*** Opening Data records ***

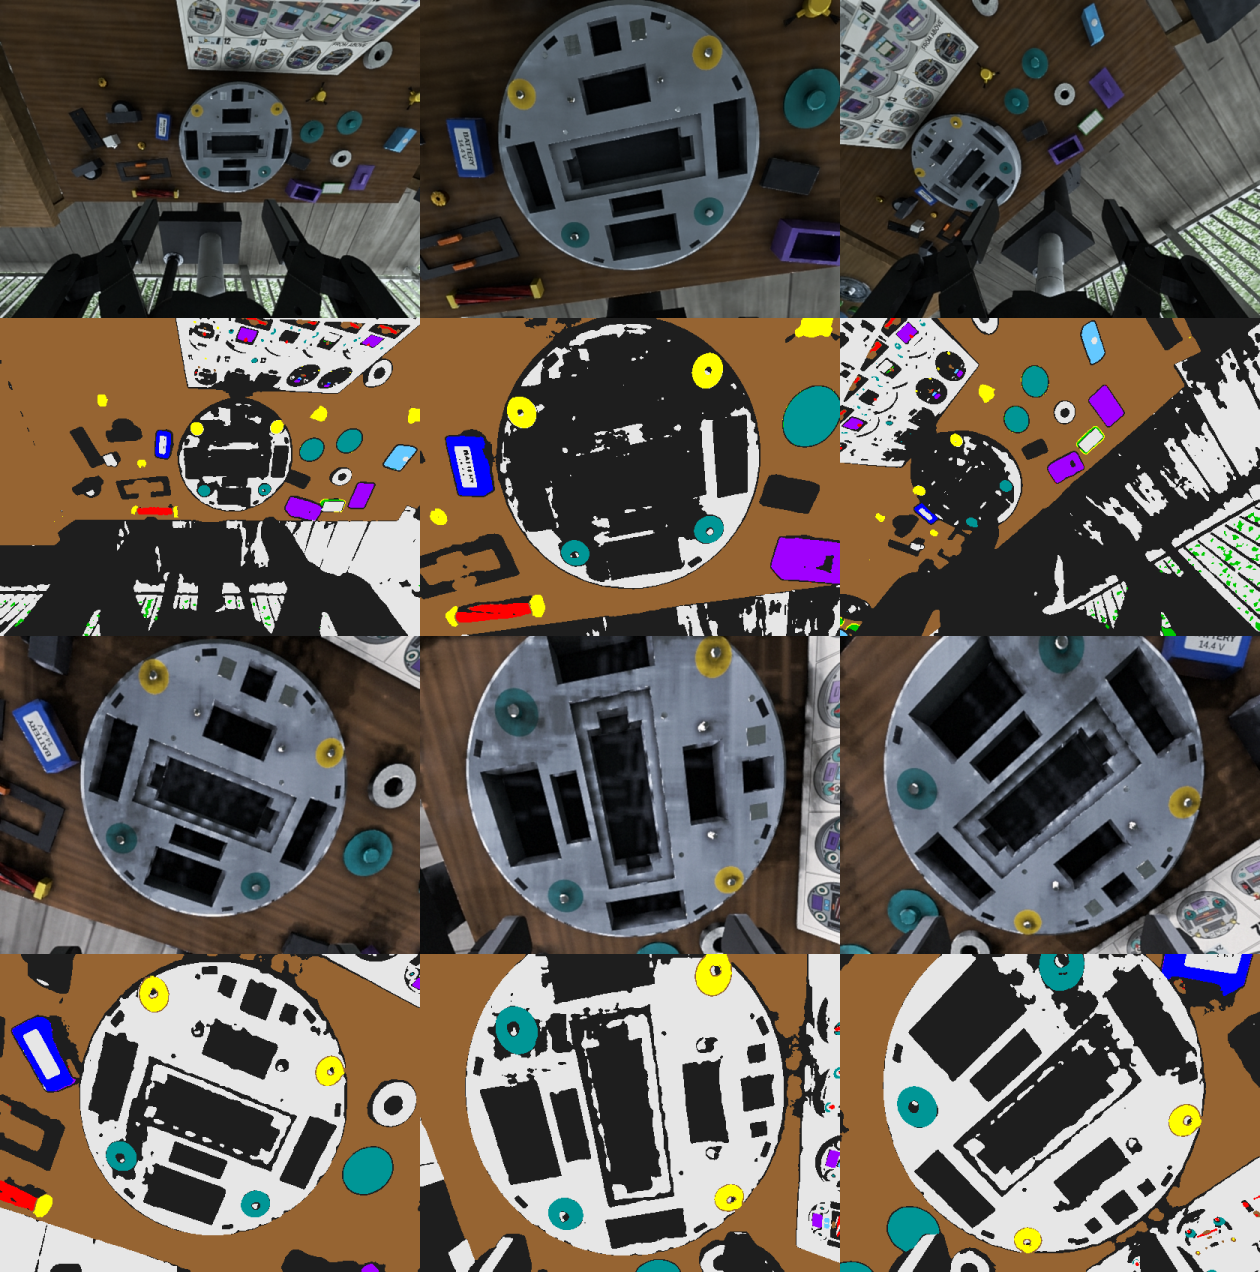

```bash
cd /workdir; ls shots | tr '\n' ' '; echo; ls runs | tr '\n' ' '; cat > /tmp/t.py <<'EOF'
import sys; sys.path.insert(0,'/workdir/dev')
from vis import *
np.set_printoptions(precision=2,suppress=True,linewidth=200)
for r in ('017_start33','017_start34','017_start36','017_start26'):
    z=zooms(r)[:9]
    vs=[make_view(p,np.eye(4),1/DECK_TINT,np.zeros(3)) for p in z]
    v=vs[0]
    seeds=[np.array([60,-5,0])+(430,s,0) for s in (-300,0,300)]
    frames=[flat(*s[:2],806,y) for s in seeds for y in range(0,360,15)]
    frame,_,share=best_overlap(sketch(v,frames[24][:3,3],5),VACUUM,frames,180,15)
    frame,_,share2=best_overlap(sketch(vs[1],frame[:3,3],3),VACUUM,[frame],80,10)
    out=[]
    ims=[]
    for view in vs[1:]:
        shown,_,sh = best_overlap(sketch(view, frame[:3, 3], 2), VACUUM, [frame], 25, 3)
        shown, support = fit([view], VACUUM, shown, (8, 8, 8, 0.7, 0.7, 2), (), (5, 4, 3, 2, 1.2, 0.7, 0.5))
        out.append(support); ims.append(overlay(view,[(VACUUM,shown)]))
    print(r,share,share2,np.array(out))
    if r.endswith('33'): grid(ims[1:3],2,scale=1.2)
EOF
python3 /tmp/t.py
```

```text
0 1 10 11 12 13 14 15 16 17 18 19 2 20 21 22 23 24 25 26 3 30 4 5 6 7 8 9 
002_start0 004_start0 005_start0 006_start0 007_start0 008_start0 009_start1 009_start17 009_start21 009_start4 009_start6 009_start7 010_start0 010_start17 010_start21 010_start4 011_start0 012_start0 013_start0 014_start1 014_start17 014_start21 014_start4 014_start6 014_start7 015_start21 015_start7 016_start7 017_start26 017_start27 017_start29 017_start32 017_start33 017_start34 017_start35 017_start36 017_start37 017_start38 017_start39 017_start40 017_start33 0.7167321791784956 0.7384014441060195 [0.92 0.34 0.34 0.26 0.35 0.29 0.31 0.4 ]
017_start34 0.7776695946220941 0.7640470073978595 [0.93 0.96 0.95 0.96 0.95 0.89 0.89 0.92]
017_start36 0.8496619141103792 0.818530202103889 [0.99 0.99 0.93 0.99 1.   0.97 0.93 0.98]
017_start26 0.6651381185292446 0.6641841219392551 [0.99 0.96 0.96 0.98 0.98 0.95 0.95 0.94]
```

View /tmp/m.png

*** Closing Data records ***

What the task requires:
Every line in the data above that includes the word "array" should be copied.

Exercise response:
    seeds=[np.array([60,-5,0])+(430,s,0) for s in (-300,0,300)]
    print(r,share,share2,np.array(out))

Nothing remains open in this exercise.